Deneme yanılma metodu bizi sağlığımızdan etmekle kalmaz yaşamımızı sona erdirecek riskleride beraberinde getirir. Yönetici seçerken mucize beklememekle beraber hangi yetkinlikte bir özelliğe sahip olduğunun bilinmesi şarttır. Piyasada karşılaştığımız, herşeyi çözebilecek her sorunun çözümü olabilecek, kısaca ne isteniyorsa hepsinin kendinde doğuştan var olduğunu söyleyen yönetici tipler vardır. Aynı zamanda bunlardan medet umanlar aynı mantıkla, çözümü mümkün olmayan mucizeleri beklemeye koyulurlar.
Sevgili okurlar burada lafı daha fazla uzatmadan tüm bunları kısadan hisse şekliyle anlatan güzel bir fıkrayla bitirmek istiyorum.
Efendim, bir zamanlar bir padişahın çok sevdiği bir eşeği varmış. Padişah eşeğini öylesine çok severmiş ki; bu eşeğin, cahil kalmasına bir türlü rıza gösteremezmiş. Sonunda eşeğine kim okuma yazma öğretirse, onu servete boğacağını ilan etmiş. Fakat eğer bu konuda gönüllü olanlar, eşeğe okuma yazma öğretemezlerse, boyunlarını vurduracağını eklemekten de geri kalmamış.
Bu işe birtakım hevesliler çıkmış; fakat eşek bu, okuma yazma öğrenir mi? Tabii sonunda, bu heveslilerin kelleleri gitmiş.

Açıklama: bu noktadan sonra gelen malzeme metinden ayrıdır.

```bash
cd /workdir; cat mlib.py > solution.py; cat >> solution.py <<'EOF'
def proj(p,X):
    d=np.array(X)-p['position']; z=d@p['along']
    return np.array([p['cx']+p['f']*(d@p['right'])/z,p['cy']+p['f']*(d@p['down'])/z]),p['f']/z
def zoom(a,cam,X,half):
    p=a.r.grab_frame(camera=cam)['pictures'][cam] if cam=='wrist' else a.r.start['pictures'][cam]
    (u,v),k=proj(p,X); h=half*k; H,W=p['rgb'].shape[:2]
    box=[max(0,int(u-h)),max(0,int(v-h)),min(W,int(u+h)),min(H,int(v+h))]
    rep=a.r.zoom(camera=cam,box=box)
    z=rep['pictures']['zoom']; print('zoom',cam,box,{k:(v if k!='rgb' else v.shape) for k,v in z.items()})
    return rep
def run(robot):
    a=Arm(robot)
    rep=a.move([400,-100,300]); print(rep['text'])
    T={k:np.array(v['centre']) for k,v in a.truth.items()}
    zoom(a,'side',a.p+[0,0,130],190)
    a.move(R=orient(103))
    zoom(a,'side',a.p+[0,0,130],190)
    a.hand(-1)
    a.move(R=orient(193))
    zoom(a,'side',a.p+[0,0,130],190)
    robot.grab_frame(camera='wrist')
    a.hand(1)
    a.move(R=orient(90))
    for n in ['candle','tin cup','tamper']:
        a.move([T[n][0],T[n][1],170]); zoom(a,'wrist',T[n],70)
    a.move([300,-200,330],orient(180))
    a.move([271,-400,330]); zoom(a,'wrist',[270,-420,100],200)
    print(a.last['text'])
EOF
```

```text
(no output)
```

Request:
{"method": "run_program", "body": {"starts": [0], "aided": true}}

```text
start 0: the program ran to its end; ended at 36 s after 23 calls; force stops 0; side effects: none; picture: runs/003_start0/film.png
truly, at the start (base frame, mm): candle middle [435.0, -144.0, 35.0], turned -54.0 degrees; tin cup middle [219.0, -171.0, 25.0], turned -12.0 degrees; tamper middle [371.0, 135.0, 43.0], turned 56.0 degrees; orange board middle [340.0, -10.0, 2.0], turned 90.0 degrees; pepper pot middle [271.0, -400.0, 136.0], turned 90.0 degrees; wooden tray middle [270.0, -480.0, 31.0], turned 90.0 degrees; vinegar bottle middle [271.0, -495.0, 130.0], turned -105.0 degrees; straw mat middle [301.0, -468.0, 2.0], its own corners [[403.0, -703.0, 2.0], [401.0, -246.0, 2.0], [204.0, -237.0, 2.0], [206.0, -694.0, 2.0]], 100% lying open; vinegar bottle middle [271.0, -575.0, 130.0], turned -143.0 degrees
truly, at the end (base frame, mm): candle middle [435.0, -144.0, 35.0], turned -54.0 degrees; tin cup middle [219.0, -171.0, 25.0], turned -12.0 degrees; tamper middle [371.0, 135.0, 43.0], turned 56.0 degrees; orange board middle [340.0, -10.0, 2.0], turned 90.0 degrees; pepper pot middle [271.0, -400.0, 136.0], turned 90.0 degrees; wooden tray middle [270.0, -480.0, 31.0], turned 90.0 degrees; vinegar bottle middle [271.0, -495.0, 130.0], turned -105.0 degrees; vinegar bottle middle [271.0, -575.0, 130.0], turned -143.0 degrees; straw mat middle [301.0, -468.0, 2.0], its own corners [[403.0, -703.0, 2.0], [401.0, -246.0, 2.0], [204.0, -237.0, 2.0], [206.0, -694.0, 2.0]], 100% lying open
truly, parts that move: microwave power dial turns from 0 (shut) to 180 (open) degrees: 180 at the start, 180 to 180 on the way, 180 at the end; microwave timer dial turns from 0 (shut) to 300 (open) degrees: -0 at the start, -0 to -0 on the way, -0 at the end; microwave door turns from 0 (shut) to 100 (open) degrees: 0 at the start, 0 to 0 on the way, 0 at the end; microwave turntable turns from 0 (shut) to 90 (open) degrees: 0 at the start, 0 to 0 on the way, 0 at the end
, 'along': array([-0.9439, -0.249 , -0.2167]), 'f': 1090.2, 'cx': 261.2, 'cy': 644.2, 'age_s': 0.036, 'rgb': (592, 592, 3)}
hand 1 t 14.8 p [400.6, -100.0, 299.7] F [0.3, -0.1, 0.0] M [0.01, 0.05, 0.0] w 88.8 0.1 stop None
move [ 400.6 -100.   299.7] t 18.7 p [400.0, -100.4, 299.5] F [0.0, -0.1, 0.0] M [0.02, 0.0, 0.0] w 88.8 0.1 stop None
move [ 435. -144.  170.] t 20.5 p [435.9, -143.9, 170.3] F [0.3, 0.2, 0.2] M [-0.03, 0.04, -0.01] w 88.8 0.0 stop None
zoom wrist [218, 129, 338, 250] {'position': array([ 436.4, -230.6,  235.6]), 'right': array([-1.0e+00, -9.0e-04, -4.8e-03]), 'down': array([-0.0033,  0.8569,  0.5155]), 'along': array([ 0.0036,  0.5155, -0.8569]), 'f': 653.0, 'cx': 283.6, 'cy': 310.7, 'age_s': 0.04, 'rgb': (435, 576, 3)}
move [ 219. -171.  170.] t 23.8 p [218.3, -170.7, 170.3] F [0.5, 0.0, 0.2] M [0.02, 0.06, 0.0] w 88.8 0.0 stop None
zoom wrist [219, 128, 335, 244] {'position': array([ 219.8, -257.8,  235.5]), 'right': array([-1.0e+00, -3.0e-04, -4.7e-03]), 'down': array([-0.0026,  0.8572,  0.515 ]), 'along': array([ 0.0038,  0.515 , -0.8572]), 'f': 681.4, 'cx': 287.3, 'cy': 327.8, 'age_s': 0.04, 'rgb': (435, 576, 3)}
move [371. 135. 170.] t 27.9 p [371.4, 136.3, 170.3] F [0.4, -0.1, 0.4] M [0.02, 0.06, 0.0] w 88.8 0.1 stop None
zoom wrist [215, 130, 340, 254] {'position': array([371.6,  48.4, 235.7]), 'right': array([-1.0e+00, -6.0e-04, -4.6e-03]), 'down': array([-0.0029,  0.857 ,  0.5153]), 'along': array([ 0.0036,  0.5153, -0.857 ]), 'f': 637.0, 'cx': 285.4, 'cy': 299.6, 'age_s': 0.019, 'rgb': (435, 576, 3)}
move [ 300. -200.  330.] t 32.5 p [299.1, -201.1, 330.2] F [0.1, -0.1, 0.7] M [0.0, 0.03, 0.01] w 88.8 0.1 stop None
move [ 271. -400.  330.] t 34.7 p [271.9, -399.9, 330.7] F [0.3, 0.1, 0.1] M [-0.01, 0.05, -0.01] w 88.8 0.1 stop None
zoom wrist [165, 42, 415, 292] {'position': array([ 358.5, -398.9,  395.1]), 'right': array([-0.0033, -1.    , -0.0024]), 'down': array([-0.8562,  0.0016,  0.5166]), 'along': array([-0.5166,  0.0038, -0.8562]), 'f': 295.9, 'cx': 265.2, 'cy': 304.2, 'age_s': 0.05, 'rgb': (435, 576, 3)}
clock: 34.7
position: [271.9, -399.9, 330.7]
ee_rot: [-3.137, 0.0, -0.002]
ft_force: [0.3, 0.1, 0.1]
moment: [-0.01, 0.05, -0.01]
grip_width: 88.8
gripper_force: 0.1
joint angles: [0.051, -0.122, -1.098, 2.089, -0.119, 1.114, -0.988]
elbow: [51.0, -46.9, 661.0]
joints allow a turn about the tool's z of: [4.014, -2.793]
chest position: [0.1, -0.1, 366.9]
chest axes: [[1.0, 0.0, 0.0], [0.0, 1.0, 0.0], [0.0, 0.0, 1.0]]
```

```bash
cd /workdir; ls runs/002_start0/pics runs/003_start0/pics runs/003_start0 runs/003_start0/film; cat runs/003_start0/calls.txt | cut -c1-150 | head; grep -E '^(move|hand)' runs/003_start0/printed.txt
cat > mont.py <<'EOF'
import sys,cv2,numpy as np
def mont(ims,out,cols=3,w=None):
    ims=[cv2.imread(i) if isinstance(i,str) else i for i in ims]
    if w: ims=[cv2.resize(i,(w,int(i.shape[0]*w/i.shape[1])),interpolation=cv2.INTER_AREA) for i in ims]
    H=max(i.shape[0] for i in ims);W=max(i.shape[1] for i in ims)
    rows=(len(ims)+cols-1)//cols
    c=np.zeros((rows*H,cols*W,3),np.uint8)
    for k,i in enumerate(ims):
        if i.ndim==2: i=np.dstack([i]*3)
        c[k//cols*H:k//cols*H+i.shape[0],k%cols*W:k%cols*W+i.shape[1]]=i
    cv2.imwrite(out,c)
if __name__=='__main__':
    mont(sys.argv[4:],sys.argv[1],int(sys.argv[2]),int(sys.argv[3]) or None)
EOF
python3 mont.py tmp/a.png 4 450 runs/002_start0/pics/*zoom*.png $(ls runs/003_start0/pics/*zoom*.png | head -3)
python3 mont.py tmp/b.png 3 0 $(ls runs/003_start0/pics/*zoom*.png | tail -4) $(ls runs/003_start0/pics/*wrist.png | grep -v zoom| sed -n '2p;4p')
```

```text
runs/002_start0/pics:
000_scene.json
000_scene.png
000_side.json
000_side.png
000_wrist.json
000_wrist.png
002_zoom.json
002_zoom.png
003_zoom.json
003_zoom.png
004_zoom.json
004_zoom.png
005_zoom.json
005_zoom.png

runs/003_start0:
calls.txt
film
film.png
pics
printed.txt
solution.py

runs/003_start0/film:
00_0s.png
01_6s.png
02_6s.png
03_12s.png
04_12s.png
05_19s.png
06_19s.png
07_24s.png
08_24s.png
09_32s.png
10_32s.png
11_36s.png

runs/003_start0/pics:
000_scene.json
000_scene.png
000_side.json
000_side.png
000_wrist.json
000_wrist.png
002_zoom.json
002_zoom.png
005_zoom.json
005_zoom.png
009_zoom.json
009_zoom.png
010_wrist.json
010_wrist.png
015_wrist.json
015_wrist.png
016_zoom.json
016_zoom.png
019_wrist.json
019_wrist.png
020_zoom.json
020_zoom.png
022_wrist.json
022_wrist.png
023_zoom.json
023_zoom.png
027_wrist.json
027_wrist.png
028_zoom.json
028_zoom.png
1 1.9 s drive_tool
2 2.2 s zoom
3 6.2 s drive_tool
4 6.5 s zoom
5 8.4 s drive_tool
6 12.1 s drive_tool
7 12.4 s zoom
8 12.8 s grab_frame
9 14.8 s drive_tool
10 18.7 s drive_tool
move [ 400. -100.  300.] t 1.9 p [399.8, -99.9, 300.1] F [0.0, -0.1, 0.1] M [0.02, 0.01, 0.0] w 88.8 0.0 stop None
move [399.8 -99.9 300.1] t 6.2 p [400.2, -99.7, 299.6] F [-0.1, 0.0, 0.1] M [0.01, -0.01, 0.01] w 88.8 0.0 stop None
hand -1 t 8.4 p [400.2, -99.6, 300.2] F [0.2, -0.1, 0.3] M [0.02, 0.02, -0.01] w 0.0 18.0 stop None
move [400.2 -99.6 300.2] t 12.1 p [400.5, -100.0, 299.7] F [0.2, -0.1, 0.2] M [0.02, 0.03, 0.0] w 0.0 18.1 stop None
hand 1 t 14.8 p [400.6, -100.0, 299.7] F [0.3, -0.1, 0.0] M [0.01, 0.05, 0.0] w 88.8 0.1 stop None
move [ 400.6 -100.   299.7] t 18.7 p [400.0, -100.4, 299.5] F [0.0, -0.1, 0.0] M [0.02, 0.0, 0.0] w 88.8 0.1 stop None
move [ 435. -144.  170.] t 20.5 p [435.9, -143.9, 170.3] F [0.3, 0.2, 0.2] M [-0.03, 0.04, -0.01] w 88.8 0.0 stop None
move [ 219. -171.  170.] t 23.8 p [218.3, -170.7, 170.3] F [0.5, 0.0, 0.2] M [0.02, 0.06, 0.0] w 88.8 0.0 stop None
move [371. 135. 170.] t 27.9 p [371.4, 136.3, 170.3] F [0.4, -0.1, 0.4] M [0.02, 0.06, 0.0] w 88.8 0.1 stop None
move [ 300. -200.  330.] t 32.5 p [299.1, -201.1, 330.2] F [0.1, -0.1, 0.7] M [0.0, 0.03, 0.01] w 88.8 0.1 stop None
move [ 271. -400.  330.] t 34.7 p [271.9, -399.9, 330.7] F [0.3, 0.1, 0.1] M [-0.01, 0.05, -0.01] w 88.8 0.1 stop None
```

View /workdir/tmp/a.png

Derken bir gün, gerçekten ülkenin en fukara adamlarından biri, padişahın huzuruna çıkmış ve eşeğe okuma yazma öğretebileceğini söylemiş. “Fakat padişahım” demiş, “İnsanların okuma yazma öğrenmeleri bile yıllar sürüyor. Sizin eşeğin okuma yazma öğrenmesi için, en az 10 yıl gerekir. Eğer ben 10 yılda eşeğinize okuma yazma öğretemezsem, boynumun vurulmasına razıyım.”
Teklif padişahın hoşuna gitmiş. “Git, karını al da gel” demiş. “Size sarayımda bir daire vereceğim ve eşeğimi de oraya getirteceğim. Derslere hemen başlayın.”
Adamcağız sevinçle evine gitmiş ve “Toparlan Hanım” demiş. “Saraya gidiyoruz.”
“Neden gidiyoruz?” diye sorunca kadıncağız, padişahla olan konuşmasını anlatmış.
Kadın, “Efendi sen delirdin mi?” demiş. “Baksana kaç kişi bu uğurda canından oldu. Eşek okuma yazma öğrenebilir mi?”
Adam gülmüş. “Hanım” demiş, ” Bende biliyorum eşek bu konuşmaz da yazmaz da Yaşadığımız sefaleti görüyorsun. Ne ocak yanıyor, ne tencere kaynıyor. Sarayda ekmek elden su gölden yaşayacağız. Önümüzde 10 yıl var. Bu 10 yıl içinde, ya eşek ölür, ya padişah ölür, ya da ben ölürüm. Hadi lâfı bırak da toparlan, saraya gidiyoruz…”
Kısadan hisse hoşça kalın sağlıkla kalın.